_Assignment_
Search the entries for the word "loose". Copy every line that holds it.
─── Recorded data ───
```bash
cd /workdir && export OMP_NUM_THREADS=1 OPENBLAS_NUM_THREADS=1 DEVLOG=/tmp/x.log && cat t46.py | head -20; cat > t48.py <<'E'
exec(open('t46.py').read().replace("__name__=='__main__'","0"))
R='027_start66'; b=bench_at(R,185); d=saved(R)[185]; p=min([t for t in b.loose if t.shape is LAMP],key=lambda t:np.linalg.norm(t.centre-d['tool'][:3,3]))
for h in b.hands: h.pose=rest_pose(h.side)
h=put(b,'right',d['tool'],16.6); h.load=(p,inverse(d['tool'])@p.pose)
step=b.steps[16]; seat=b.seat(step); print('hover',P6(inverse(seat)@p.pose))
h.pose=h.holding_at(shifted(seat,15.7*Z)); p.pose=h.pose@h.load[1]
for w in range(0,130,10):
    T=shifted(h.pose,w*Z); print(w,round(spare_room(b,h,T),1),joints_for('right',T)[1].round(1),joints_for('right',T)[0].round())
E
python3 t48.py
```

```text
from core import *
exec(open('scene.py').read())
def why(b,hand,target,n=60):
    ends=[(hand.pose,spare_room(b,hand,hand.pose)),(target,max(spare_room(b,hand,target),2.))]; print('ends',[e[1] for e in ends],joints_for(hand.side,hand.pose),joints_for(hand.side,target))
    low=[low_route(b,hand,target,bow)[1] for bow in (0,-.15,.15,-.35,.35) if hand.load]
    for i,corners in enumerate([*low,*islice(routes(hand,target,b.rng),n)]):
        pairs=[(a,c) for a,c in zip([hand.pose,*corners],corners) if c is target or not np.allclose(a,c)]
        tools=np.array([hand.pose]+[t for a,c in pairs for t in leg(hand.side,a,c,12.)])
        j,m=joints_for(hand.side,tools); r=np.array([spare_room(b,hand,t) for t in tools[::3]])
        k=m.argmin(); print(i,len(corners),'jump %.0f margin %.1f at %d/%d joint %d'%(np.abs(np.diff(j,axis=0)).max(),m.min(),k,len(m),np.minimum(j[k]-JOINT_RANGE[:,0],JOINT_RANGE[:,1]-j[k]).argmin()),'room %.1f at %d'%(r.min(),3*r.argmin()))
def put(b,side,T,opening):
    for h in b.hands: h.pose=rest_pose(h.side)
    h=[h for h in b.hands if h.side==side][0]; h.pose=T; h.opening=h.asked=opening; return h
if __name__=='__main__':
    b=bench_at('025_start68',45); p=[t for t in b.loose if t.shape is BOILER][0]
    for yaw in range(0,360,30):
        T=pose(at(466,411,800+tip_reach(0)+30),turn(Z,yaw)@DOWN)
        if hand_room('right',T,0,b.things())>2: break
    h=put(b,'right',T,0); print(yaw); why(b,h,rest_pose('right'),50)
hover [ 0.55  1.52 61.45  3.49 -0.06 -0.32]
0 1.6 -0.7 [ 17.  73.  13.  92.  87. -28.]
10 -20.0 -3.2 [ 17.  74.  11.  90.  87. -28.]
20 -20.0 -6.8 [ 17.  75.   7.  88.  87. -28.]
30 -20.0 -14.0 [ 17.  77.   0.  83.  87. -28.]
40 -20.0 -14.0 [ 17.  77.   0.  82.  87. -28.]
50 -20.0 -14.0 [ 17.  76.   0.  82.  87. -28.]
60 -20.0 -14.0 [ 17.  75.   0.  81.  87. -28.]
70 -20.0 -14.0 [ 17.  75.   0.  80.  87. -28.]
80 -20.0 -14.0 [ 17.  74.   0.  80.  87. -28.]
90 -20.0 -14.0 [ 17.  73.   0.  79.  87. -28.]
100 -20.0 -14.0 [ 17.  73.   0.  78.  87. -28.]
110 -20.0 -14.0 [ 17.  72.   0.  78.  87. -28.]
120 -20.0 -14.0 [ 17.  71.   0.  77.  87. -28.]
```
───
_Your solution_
R='027_start66'; b=bench_at(R,185); d=saved(R)[185]; p=min([t for t in b.loose if t.shape is LAMP],key=lambda t:np.linalg.norm(t.centre-d['tool'][:3,3]))
    b=bench_at('025_start68',45); p=[t for t in b.loose if t.shape is BOILER][0]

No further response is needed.